Several strategies have been employed for describing the open-shell states and exchange-coupling in MMs. Historically, the most popular are the broken symmetry (BS) methods20–22 and spin-restricted Kohn–Sham (REKS/ROKS) methods.22–24 Both approaches suffer from imbalance in their treatment—and sometimes, outright exclusion—of important configurations depicted in Fig. 1. For example, in BS approach all singlet and triplet configurations are scrambled. While spin projection allows one to formally separate singlet and triplet manifolds, it does not distinguish between open- and closed-shell singlet states (iii)–(v). Despite belonging to entirely different states (which may even have different spatial symmetry), these configurations remain scrambled in spin-projected BS solutions. BS solutions are often contaminated by mixing with other electronic states, i.e., higher multiplets.25 Even more disturbing is the fact that spin-projectors are not uniquely defined and the results are affected by specific choices of a projector.20,26–29 Furthermore, BS-DFT does not scale well with the number of radical sites, as the number of BS solutions grows rapidly. The most important concern is the quality of wave functions and spin-dependent properties extracted from BS-DFT. As pointed out by Neese,12 although broken-symmetry solutions represent charge density reasonably well, they result in erroneous spin density. Consequently, the quality of broken-symmetry description of properties that are determined by charge density and by spin density can be vastly different. Thus, despite being reasonably successful in terms of predicting energy splittings between the different components of multiplet spectra, BS-DFT approach does not offer a fully satisfactory solution to modeling MMs. The drawback of the REKS/ROKS scheme is that closed- and open-shell states are described by different sets of equations and that the effect of different dynamic correlation in the two manifolds is not fully accounted for.30

A more balanced and robust alternative is the spin-flip (SF) family of methods.31–36 Within SF approach, a single-determinant high-spin triplet state is used as a reference from which one computes the manifold of low-spin states arising from configurations (ii)–(iv) in Fig. 1 by using spin-flipping excitations. The performance of various variants of SF method for organic polyradicals has been extensively benchmarked, focusing on the energy gaps between the electronic states and their structures.9,34–42 Recently, we investigated the performance of SF methods in terms of characters of the underlying wave functions.11 Specifically, we compared how different functionals and wave function methods describe frontier orbitals, their occupations, and the number of effectively unpaired electrons. Towards this end, we employed density-based wave function analysis tools.43–45 By using natural orbitals and their occupations, this analysis allows one to map correlated multiconfigurational wave functions into a simple two-electrons-in-two-orbitals picture from Fig. 1.

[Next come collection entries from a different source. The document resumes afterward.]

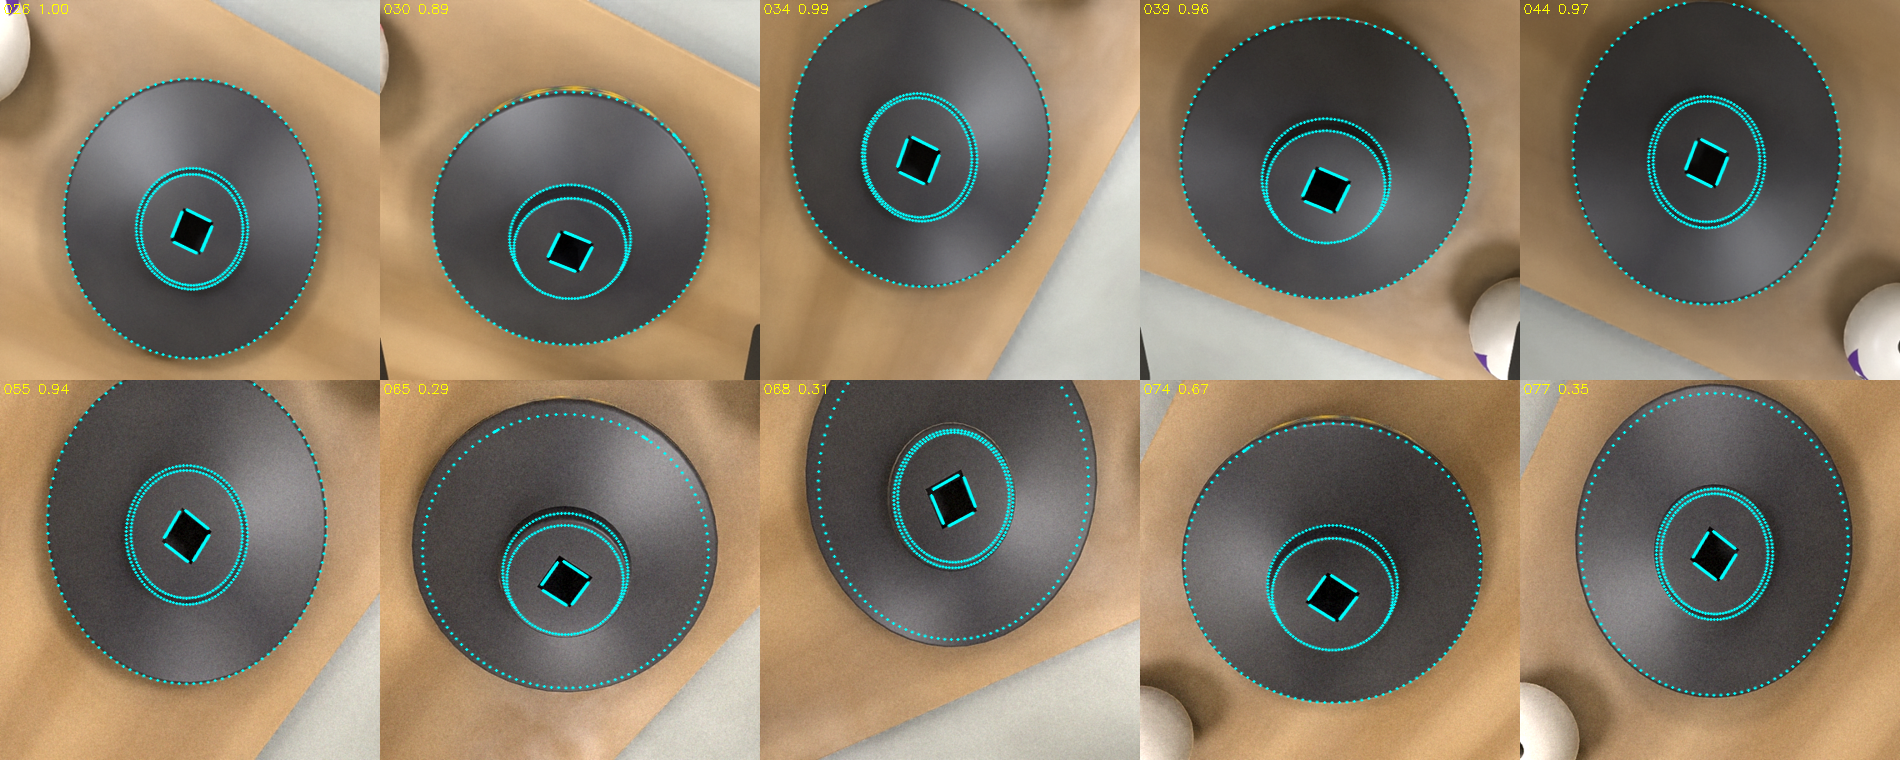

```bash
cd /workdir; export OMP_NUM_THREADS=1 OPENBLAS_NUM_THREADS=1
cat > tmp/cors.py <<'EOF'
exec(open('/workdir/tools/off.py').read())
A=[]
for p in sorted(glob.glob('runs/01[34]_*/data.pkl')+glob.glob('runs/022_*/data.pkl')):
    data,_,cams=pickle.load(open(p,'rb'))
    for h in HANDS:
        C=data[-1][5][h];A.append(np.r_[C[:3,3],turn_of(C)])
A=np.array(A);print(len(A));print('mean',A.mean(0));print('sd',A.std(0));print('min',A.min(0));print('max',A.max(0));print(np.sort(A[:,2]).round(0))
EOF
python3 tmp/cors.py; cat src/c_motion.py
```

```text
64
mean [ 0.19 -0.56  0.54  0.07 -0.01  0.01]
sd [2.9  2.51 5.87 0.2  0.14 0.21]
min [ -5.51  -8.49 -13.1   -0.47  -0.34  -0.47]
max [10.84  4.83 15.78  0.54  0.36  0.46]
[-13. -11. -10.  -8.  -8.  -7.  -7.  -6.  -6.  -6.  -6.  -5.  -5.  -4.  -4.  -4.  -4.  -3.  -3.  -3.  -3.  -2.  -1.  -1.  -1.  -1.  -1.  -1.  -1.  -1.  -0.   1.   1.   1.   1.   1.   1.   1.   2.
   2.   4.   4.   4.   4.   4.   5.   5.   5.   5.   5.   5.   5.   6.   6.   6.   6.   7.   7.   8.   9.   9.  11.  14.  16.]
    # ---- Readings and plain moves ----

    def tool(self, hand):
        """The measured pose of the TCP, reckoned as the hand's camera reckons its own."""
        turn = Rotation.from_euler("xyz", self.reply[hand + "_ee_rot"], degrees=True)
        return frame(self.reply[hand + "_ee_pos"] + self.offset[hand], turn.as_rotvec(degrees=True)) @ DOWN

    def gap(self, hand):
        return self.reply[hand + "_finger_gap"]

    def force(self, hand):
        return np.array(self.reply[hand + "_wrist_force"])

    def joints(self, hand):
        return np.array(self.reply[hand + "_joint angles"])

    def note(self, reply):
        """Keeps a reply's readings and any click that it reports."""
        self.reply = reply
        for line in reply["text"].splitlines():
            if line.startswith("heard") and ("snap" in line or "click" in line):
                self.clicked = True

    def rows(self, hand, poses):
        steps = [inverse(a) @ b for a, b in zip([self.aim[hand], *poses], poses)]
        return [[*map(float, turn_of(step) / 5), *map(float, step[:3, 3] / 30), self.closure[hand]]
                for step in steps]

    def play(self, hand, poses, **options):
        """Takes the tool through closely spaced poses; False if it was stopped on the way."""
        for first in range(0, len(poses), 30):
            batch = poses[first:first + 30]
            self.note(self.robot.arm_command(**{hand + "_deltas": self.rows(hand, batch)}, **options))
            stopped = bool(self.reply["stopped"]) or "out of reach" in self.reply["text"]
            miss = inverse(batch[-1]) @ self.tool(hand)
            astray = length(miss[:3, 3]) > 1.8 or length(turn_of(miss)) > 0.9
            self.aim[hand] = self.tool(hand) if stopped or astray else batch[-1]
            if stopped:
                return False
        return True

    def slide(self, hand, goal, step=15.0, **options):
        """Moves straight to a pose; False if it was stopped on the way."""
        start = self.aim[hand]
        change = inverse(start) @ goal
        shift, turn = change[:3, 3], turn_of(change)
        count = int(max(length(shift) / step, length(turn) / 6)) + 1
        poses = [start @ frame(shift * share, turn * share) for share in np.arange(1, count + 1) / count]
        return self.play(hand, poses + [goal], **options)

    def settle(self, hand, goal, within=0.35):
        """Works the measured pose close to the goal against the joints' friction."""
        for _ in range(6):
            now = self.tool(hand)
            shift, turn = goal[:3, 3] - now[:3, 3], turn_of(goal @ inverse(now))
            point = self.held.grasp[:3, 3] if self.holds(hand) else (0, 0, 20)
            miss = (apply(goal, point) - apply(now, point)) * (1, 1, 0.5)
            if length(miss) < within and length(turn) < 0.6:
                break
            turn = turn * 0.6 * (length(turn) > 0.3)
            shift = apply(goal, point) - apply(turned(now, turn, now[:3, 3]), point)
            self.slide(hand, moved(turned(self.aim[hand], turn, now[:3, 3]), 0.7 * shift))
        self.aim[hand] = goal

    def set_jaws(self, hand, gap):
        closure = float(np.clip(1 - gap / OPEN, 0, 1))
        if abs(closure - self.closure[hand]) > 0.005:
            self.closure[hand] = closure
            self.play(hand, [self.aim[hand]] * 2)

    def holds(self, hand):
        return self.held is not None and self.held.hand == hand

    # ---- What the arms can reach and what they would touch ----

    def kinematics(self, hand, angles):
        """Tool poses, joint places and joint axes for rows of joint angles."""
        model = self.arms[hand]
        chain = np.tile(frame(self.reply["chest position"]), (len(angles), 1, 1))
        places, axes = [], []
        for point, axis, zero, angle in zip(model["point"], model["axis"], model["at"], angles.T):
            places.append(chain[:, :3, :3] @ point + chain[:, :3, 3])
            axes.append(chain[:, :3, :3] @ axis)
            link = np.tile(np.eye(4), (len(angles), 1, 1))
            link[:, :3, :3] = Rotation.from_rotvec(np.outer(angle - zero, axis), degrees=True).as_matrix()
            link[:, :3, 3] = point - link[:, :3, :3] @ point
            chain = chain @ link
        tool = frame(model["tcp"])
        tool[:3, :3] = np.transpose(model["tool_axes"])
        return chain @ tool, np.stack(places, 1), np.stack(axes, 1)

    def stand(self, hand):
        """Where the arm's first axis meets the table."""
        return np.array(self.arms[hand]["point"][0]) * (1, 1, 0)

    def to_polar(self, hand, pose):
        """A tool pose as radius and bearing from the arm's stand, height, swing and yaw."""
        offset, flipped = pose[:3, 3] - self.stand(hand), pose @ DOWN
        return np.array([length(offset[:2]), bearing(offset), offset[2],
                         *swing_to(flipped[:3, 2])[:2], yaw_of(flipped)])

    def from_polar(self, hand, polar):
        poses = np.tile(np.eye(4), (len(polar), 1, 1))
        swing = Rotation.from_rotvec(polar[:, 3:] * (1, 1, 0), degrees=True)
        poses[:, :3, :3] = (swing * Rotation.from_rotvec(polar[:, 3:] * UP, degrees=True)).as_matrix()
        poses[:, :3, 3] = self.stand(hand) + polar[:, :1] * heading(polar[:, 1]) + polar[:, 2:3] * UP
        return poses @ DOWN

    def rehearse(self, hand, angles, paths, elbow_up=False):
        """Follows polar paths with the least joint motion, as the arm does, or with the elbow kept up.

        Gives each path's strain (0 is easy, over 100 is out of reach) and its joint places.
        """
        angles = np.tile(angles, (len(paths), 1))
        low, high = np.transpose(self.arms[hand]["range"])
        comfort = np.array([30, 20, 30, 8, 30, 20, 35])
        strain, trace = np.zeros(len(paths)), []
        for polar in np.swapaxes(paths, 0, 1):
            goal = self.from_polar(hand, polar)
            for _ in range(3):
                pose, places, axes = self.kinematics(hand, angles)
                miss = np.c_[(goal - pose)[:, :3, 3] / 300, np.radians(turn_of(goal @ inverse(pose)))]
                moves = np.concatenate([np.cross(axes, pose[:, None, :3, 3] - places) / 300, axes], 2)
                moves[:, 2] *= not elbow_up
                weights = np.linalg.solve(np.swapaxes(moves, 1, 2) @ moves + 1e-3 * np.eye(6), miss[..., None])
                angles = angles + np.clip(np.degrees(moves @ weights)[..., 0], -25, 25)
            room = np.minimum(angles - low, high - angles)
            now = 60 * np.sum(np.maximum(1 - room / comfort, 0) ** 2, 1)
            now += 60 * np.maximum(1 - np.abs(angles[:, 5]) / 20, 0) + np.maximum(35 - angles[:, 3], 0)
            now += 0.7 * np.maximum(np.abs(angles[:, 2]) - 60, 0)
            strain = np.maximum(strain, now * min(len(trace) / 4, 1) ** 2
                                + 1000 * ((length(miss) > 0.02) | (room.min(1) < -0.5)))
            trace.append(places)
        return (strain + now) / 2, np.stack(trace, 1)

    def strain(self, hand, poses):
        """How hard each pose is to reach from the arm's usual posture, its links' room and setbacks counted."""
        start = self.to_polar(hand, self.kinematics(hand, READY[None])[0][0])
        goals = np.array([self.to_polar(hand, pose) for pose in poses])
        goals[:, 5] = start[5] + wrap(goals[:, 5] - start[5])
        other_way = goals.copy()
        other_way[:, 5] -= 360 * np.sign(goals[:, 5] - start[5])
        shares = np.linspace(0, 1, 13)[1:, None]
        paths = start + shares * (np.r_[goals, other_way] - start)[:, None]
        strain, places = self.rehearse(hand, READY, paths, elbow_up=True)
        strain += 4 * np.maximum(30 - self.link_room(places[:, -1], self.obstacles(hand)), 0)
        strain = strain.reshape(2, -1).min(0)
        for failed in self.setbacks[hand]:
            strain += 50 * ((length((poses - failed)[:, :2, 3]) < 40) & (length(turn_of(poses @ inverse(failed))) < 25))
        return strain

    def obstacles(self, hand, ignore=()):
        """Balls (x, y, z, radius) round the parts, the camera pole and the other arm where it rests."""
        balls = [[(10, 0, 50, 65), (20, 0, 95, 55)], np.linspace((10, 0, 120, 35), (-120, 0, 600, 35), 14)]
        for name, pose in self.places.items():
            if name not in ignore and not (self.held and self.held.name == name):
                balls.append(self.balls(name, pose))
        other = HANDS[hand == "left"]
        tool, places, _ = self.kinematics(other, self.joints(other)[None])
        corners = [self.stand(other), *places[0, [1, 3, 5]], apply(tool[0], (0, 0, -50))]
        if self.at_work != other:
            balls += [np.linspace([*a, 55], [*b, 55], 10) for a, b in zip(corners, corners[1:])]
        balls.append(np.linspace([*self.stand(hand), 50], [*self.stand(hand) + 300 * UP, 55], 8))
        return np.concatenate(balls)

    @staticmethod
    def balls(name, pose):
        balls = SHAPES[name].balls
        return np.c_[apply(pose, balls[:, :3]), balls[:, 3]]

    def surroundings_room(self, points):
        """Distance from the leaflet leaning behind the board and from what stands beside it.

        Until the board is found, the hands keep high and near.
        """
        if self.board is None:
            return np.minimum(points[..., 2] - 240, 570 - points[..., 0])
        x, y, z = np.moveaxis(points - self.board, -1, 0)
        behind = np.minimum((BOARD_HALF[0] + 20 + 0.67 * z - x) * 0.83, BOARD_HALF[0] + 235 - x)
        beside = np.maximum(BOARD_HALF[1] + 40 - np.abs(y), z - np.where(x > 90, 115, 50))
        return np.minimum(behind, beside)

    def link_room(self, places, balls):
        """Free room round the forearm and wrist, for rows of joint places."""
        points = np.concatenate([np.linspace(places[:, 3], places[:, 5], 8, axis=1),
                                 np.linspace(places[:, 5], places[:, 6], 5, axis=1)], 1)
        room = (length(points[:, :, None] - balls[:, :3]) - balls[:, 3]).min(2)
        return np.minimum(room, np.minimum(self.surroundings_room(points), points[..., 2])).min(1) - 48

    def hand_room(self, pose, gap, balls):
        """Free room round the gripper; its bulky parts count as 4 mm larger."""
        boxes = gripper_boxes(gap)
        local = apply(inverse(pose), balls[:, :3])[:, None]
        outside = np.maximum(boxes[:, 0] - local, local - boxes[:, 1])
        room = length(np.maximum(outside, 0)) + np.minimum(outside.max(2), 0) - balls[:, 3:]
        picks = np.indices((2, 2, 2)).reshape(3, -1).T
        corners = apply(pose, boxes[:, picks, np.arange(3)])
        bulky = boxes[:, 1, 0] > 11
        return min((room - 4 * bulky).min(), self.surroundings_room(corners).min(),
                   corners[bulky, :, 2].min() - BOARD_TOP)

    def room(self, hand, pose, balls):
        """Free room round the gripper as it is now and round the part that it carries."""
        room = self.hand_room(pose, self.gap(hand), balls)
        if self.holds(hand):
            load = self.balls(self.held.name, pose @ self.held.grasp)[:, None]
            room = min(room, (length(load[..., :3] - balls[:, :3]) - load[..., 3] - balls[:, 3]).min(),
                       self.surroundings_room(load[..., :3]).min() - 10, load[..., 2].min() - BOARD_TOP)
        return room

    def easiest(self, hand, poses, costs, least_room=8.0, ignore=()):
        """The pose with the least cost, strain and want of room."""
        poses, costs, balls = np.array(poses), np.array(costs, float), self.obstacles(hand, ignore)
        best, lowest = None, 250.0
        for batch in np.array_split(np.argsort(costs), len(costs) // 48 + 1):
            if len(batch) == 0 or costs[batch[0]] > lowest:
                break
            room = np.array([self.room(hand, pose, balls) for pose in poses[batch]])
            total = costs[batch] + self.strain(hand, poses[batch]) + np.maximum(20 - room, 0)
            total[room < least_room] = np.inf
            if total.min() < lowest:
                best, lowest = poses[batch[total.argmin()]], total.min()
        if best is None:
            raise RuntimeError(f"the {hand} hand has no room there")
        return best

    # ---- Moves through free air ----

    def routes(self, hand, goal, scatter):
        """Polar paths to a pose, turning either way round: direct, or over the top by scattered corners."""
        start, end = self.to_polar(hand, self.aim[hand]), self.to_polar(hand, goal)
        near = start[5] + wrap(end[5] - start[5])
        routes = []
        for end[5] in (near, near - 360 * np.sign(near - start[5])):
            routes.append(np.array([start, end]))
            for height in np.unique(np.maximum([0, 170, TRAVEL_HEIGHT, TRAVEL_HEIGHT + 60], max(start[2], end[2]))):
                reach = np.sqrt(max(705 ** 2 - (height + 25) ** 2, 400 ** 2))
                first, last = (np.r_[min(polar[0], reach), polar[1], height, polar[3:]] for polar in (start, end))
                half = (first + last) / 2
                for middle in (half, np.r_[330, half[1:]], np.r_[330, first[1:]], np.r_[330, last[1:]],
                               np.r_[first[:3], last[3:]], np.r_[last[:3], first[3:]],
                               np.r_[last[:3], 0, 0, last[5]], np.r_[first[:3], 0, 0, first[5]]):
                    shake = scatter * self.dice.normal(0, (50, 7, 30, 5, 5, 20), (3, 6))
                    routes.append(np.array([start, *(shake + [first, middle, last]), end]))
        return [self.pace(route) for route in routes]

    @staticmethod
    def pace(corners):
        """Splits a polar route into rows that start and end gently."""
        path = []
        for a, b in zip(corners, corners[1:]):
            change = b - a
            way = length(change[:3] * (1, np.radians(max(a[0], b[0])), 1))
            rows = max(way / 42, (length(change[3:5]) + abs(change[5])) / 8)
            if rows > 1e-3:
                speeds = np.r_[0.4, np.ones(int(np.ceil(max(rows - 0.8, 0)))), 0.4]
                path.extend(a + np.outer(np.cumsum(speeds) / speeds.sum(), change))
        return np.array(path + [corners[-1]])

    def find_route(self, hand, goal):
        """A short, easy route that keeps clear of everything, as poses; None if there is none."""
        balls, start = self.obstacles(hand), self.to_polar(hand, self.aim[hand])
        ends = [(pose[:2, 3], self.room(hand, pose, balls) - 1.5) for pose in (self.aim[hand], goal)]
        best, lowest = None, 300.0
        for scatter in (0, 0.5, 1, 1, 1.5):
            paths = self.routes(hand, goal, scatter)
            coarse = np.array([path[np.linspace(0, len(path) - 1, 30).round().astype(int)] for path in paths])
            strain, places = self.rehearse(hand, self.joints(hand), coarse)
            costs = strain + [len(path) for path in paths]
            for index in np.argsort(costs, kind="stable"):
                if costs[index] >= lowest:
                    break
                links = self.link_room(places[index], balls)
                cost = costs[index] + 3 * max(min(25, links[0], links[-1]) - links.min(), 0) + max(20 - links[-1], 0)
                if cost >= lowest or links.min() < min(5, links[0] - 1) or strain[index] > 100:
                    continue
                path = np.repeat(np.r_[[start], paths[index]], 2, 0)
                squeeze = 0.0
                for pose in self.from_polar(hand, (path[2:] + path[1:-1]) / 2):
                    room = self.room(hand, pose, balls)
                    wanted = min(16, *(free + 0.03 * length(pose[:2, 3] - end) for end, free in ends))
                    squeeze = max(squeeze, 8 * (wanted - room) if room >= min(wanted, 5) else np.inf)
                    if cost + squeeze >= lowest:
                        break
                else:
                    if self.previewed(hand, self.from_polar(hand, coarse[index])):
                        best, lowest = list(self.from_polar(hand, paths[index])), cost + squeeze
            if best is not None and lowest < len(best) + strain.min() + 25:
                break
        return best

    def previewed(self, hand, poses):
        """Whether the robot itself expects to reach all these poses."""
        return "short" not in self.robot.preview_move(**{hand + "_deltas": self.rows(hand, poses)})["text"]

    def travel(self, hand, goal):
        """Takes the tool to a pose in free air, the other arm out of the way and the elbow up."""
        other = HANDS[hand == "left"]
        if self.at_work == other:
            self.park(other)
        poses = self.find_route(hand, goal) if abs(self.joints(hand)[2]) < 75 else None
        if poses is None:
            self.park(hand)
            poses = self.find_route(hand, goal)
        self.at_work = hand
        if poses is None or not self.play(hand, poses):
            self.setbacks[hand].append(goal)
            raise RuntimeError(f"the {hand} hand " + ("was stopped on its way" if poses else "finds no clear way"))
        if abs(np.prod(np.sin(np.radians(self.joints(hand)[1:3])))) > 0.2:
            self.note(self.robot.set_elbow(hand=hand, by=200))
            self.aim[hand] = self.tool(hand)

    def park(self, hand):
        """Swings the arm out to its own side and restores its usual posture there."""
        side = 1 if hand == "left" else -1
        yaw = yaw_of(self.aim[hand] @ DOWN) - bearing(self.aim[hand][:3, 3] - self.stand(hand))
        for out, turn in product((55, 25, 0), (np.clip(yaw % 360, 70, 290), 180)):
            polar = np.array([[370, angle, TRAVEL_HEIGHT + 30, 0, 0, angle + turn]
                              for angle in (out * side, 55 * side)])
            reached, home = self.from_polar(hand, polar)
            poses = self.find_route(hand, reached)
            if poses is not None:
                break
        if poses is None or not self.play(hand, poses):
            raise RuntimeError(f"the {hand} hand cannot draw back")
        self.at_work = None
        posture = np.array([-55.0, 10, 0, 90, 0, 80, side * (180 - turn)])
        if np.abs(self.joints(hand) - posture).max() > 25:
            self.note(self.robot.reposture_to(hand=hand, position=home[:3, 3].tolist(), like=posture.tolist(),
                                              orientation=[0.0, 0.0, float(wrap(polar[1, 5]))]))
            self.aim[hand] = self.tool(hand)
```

The goal of this study is to investigate the performance of SF methods for MM. In contrast to previously studied organic di- and tri-radicals, typical singlet–triplet gaps in MM are much smaller, within several hundreds of wave numbers, which calls for sub-chemical accuracy (1 kcal mol−1 = 350 cm−1). Additional challenges arise due to the presence of heavy atoms, which might require using special basis sets and/or effective core potentials (ECPs). Although encouraging results of SF calculations for several MMs with transition metals have been reported before,18,19,25,46–48 no systematic studies of the effect of ECP (and/or basis sets) on multiplet splittings within the SF-TDDFT framework has been carried out. In the present work, we focus on a set of eight binuclear copper complexes whose magnetic properties have been extensively studied.22,46,49–58 Given the above considerations and their large sizes, binuclear copper diradicals represent a stringent test for the theory. We report the results of the EOM-SF-CCSD and SF-TDDFT calculations of singlet–triplet gaps (which are equal to exchange-coupling within the assumptions of Heisenberg–Dirac–van-Vleck (HDvV) model14–16) and the bonding pattern (the shapes of frontier natural orbitals and the extent of interaction between the formally unpaired electrons). We analyze the effects of basis sets, ECPs, TDDFT kernel, the functional, and molecular geometry.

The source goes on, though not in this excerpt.